Tuesday, June 21, 2011

Luring Lee and Ling

From the Chosun Ilbo we get news that a recently executed spy chief was the one responsible for luring Current TV reporting team Laura Ling, Euna Lee, and Mitch Koss into North Korea where they were captured, sentenced to a dozen years of hard labor, but later released when former President Bill Clinton flew into Pyongyang for an angry photo op.

From the Chosun Ilbo:
Recently executed North Korean spy chief Ryu Kyong planned and orchestrated the abduction of two female U.S. journalists on March 17, 2009, it emerged on Sunday.

Ryu, who served as the deputy director of North Korea's State Security Department, obtained intelligence that Laura Ling and Euna Lee, journalists working for Current TV, were planning to visit the North Korean border as part of their report on defectors.

He then used his overseas operatives to bribe an ethnic Korean guide in China to lead the two women into the hands of their abductors. The guide took Ling and Lee to a point on the banks of the Duman (or Tumen) River, where they were dragged across the border into North Korea.
If you have read what my contrarian opinions on the then-ongoing Ling and Lee saga (here, here, here, here, and here), you will not be surprised that my response to this is, "Horsesh¡t."

We'll start with the obvious and then go to the glaring: Other than "it emerged Sunday" in the first paragraph, we are left with zero information about who said this. From where or whom did it "emerge"? When it comes to journalism, subject-less passive voice is weasel words.

And then there is the glaring problem that this take simply does not jibe with the facts we know now. Way back, when Laura Ling and Euna Lee were captured and Mitch Koss just barely escaped, everybody (well, except me) was under the impression that they had been plucked from the Chinese side while merely taking video of the North Korean side of the border. But as it turned out, Laura and Euna did in fact venture onto North Korean soil "very, very briefly." It was then that the North Korean soldiers tried to capture them, but Laura Ling said in her book they managed to get across the river and back to the Chinese side before being dragged back into North Korea.

So which is it? The third paragraph above completely omits Ms Ling and Ms Lee voluntary entering North Korean territory. It's almost as if the source from which this report "emerged" is unaware that Ms Ling and Ms Lee confessed to going into North Korean territory of their own accord.

And this is problematic. In fact, if it jibes with anything, it's the pattern of behavior coming from the Chosun Ilbo whereby speculation is being reported as fact.

At most, what might be at work here is that spy chief Mr Ryu might have maneuvered for the trio to be captured, but ultimately they sealed their own fate by venturing into the DPRK (though we know North Korea had kidnapped people from China and brought them into North Korea). Frankly, though, I don't buy it. If you read the early chapters of Laura Ling's book, the people who captured her and Euna Lee seem pretty clueless about who it was they captured. The early hours and days of their ordeal don't sound as if they would have gone down that way if it had been known before their capture who they were and where they would be.

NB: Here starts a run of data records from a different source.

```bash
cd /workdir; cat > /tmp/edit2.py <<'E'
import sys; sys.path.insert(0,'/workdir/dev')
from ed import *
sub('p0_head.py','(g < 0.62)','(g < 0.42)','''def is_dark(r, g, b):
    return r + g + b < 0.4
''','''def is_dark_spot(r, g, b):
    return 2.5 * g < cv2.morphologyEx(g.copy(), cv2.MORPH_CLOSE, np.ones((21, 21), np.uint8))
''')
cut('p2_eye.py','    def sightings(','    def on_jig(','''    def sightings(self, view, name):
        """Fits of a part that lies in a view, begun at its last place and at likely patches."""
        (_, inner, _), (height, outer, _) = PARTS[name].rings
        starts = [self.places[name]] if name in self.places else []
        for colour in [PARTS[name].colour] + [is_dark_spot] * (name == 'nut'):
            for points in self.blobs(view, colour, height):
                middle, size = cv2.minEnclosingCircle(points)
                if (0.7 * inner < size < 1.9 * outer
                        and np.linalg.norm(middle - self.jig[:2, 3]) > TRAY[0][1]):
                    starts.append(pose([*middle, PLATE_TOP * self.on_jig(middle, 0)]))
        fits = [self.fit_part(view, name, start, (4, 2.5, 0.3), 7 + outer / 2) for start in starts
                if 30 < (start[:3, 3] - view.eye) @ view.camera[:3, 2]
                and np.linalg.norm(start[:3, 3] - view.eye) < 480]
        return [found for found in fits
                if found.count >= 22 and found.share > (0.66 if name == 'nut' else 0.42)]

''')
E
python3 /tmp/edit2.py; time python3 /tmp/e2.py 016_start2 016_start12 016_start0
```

I loathe the Pyongyang regime, but as I made clear before, these three demonstrated gross carelessness and negligence and their foolishness may have cost lives. I don't think it is right to point the finger at phantom others when we already know who was responsible for them being right where they were.

Moreover, I don't like the mainstream South Korean media (and the Japanese and Western media who pick up their reports) giving us a distorted picture of what's going on up in the North by their supposition-filled reporting. From the ascension of Kim Jong-il to the conditions on the ground for the peasantry up there, we are doing everyone a gross disservice by engaging in a journalistic circle jerk of speculation parading as objective news.

UPDATE:
This might not be his intended takeaway message, but Joshua at One Free Korea notes that "the Chosun Ilbo doesn’t offer one scintilla of detail on its source for the story or why we should consider it credible."

At ROK Drop, GI Korea also describes his reservations about the whole thing.